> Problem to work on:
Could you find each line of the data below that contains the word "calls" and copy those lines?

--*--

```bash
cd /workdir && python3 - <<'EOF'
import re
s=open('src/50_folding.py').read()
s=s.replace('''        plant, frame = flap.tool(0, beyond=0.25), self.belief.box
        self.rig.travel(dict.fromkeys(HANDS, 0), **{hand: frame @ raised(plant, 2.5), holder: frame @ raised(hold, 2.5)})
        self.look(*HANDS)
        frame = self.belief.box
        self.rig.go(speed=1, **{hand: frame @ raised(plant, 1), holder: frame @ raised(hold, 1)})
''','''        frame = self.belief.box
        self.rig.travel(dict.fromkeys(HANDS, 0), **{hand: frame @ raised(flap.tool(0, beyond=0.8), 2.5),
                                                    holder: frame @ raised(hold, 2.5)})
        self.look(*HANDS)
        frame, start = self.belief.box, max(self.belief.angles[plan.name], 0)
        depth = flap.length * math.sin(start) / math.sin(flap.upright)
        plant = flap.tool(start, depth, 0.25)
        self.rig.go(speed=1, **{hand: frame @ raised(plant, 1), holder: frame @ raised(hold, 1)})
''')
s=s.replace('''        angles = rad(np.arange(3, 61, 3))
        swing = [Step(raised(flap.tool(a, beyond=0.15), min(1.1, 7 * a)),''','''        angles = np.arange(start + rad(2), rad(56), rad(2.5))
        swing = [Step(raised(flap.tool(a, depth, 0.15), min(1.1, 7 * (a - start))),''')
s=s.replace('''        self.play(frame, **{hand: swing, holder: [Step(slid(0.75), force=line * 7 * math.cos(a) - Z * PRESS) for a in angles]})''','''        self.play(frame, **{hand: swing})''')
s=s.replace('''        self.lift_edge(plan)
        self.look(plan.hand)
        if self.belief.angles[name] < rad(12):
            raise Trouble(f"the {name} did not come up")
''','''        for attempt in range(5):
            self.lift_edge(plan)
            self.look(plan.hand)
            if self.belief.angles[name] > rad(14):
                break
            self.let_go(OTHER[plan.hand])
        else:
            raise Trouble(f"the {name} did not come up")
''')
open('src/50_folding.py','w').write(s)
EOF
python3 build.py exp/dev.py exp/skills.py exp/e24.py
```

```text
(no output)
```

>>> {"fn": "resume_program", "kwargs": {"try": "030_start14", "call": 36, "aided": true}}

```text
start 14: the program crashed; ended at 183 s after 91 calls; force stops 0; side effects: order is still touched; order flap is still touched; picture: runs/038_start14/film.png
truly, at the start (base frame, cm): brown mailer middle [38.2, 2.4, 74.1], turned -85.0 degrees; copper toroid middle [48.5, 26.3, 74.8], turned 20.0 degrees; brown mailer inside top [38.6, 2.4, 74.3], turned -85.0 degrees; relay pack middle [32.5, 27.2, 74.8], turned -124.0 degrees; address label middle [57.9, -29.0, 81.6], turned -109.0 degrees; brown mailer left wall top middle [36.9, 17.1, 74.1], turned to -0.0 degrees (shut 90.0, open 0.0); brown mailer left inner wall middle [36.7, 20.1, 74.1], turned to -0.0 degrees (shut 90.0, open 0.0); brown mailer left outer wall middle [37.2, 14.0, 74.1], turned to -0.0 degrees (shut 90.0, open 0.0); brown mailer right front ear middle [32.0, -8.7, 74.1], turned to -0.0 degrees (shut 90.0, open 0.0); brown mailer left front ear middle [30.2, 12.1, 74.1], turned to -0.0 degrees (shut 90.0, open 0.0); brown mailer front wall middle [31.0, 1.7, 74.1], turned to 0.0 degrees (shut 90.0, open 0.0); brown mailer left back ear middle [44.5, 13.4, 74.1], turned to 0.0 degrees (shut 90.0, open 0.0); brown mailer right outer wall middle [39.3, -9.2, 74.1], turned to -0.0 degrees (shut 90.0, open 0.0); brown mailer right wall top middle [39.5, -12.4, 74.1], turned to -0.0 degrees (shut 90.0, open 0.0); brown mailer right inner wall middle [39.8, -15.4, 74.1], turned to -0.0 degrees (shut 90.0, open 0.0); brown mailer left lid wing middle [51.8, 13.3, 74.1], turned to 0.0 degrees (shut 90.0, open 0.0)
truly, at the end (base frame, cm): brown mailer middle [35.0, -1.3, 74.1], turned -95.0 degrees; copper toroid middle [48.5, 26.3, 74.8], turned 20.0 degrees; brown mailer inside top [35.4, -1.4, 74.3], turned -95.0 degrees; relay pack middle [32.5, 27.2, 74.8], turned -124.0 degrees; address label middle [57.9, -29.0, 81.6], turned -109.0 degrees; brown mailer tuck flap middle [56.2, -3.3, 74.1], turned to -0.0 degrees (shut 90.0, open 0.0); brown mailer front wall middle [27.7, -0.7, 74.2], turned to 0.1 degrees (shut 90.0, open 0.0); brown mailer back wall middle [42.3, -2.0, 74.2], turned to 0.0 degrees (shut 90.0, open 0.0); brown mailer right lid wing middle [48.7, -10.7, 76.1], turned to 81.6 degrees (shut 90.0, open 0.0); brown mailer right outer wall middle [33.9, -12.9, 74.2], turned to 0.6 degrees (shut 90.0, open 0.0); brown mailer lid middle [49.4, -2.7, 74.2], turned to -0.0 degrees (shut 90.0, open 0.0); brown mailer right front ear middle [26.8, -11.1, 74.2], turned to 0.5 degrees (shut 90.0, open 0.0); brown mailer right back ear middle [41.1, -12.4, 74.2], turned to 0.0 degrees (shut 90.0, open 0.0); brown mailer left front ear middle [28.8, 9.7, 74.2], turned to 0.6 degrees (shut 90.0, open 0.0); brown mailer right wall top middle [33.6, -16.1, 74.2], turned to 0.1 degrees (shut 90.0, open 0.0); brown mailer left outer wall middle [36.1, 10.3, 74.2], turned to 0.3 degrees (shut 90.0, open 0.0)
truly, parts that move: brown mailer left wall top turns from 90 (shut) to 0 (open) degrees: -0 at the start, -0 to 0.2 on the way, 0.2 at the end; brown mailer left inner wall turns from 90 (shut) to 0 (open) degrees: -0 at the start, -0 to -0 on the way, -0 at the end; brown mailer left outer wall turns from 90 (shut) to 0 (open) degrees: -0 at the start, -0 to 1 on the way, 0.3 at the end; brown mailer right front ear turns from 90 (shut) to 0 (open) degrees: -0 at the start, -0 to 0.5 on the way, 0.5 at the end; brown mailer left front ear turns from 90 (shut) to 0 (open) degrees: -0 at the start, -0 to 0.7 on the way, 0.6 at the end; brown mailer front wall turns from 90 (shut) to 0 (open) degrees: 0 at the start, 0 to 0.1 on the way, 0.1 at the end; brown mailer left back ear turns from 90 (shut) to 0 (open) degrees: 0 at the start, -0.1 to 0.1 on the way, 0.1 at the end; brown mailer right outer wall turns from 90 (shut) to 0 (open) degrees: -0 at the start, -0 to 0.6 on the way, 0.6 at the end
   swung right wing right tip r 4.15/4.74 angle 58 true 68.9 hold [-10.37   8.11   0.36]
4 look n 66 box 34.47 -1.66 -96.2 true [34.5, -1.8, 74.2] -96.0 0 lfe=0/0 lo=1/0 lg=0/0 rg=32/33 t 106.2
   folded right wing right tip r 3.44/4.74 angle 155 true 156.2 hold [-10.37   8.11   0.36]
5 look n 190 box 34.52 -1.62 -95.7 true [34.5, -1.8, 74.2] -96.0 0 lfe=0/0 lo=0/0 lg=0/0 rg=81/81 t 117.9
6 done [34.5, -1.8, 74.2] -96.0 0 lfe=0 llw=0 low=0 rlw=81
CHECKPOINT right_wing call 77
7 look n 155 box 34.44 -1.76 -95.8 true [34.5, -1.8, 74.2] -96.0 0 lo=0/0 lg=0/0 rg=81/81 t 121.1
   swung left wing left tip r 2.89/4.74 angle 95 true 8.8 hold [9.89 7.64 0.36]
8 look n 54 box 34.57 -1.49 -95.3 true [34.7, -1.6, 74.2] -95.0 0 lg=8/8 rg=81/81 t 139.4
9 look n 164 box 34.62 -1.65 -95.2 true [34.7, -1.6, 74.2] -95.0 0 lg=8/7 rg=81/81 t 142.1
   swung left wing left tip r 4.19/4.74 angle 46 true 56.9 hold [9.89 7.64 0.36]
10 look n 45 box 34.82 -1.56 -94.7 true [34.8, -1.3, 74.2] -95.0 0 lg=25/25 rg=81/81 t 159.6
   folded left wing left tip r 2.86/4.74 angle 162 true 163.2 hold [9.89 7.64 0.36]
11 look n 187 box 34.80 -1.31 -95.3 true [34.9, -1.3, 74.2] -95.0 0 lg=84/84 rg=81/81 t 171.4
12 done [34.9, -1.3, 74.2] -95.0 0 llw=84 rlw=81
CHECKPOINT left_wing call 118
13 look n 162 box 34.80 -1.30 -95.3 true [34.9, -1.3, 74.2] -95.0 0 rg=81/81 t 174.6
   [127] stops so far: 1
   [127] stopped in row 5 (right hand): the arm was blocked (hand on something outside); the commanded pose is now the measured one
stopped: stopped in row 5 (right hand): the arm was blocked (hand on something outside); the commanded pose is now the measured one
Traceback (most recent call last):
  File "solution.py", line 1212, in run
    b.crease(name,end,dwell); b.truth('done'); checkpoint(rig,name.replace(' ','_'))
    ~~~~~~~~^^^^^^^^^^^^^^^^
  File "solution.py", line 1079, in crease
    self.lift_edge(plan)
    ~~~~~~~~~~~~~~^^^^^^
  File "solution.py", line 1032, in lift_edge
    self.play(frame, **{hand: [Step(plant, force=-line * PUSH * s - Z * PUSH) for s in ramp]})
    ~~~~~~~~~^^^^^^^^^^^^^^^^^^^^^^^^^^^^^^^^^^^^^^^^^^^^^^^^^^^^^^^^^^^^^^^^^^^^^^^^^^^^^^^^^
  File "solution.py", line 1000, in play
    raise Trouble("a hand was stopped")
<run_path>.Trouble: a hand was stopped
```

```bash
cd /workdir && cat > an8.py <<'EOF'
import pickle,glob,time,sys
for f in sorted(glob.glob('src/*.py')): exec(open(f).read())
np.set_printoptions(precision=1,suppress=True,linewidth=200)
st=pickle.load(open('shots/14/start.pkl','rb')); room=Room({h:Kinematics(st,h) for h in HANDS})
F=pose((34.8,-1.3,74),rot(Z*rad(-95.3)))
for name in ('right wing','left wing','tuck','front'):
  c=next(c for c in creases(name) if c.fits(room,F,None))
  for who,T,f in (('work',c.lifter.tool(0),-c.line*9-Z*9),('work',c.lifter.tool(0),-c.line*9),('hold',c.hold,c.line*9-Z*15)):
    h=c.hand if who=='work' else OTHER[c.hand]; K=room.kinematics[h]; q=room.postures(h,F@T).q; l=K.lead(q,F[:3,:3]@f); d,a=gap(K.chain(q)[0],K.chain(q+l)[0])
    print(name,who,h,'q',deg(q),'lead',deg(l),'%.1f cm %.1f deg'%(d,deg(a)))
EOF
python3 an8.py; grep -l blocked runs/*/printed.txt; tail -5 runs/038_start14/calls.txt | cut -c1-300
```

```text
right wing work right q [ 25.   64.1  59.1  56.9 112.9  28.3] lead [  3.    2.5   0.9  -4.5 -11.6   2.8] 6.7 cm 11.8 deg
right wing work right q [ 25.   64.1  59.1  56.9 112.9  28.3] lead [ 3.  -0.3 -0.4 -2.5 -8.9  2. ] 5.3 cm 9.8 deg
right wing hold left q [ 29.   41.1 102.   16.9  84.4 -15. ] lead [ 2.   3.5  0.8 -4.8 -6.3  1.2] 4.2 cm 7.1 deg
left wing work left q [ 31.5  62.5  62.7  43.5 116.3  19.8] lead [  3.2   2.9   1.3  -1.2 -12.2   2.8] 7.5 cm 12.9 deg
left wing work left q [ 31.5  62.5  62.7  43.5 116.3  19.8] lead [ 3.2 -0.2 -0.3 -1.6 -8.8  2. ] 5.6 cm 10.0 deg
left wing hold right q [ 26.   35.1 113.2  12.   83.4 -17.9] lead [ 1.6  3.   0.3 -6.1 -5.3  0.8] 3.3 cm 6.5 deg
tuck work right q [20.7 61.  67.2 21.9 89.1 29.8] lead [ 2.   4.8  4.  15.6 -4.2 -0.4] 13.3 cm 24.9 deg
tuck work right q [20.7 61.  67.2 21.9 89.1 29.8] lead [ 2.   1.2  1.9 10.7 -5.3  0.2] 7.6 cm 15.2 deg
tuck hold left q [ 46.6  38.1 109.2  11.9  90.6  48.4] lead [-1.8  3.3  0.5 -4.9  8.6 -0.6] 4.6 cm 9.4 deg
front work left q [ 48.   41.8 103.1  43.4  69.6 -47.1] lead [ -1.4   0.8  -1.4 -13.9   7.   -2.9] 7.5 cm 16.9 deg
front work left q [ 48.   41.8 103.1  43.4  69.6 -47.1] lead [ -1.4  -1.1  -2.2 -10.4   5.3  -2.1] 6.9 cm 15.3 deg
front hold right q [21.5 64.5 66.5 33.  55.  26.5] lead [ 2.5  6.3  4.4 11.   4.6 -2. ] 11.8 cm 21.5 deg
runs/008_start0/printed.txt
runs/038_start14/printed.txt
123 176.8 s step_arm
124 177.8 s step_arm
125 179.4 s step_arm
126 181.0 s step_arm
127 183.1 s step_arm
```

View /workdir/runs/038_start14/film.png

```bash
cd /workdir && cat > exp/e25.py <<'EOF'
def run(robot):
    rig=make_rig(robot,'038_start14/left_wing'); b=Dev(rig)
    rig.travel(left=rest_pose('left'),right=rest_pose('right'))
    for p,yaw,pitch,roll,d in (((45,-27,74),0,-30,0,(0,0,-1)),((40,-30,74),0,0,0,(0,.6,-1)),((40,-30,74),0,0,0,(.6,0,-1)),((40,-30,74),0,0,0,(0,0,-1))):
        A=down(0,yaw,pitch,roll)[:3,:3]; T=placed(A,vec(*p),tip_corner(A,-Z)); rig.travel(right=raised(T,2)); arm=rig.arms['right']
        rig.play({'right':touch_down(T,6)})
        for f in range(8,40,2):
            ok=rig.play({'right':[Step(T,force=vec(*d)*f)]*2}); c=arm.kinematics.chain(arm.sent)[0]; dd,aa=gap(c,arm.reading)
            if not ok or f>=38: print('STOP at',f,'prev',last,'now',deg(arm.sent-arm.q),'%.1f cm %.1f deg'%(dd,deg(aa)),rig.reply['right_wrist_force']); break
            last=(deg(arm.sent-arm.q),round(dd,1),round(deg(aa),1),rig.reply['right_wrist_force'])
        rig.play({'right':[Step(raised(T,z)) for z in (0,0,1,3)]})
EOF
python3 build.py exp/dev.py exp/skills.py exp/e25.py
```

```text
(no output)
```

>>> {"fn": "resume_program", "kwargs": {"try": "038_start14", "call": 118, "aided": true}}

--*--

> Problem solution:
start 14: the program crashed; ended at 183 s after 91 calls; force stops 0; side effects: order is still touched; order flap is still touched; picture: runs/038_start14/film.png
python3 an8.py; grep -l blocked runs/*/printed.txt; tail -5 runs/038_start14/calls.txt | cut -c1-300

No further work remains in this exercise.